Not a loan that came with a promise to pay me back someday.

An apartment.

My apartment.

The downstairs unit of the duplex I had bought, repaired, insured, paid taxes on, and nearly worked myself sick to keep.

When I said no, my mother stood in my kitchen and called me arrogant.

The word landed harder than it should have because it was not the first time my family had used shame as a leash.

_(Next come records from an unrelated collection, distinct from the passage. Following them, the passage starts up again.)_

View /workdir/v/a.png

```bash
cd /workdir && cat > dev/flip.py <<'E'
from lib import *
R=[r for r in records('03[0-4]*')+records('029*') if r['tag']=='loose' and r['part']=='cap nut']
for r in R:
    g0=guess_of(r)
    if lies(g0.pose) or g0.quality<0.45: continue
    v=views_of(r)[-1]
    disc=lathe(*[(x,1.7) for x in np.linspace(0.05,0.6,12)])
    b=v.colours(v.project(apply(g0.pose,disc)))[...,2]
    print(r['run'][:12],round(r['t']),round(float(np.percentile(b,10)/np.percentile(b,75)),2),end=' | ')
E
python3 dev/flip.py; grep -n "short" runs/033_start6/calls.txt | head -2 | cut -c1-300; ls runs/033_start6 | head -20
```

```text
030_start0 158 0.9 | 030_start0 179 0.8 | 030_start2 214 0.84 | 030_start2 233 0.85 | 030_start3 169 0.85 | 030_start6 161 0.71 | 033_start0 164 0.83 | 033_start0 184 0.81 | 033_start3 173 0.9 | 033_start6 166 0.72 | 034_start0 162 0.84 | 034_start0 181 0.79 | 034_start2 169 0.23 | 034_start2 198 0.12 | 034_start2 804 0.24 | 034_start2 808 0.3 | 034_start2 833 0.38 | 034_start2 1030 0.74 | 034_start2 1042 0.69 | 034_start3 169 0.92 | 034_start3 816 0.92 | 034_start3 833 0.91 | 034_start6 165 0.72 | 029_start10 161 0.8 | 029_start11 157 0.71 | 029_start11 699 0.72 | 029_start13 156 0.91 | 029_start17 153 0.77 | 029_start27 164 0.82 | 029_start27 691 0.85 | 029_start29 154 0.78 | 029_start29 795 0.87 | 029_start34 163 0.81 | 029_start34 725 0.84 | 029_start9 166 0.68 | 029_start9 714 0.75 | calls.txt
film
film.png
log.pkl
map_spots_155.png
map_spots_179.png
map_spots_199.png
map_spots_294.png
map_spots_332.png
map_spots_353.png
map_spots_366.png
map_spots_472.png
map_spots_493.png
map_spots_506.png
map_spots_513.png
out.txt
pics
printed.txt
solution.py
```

The dishwasher was humming behind me, and warm steam softened the edges of the room like nothing ugly could happen there.

My father’s coffee sat untouched on the marble counter.

The same marble counter I had paid for after a pipe burst behind the cabinets and took half the kitchen with it.

My mother looked around that kitchen as if it had appeared because our family deserved it, not because I had signed the loan, worked the hours, argued with the contractor, and paid the invoices in installments that kept me awake at night.

“You’re a very arrogant girl,” she said.

I did not yell back.

I did not throw a plate.

I did not cry or make a scene.

I only looked at her and tried to understand how refusing to surrender my property had become a character flaw.

Tyler was on my couch with his phone in his hand.

He was thirty-one years old, unemployed for the fourth time, and scrolling like the whole conversation was boring him.

He and Rachel were expecting a baby.

That was the reason my parents had chosen.

A baby made everything sound softer.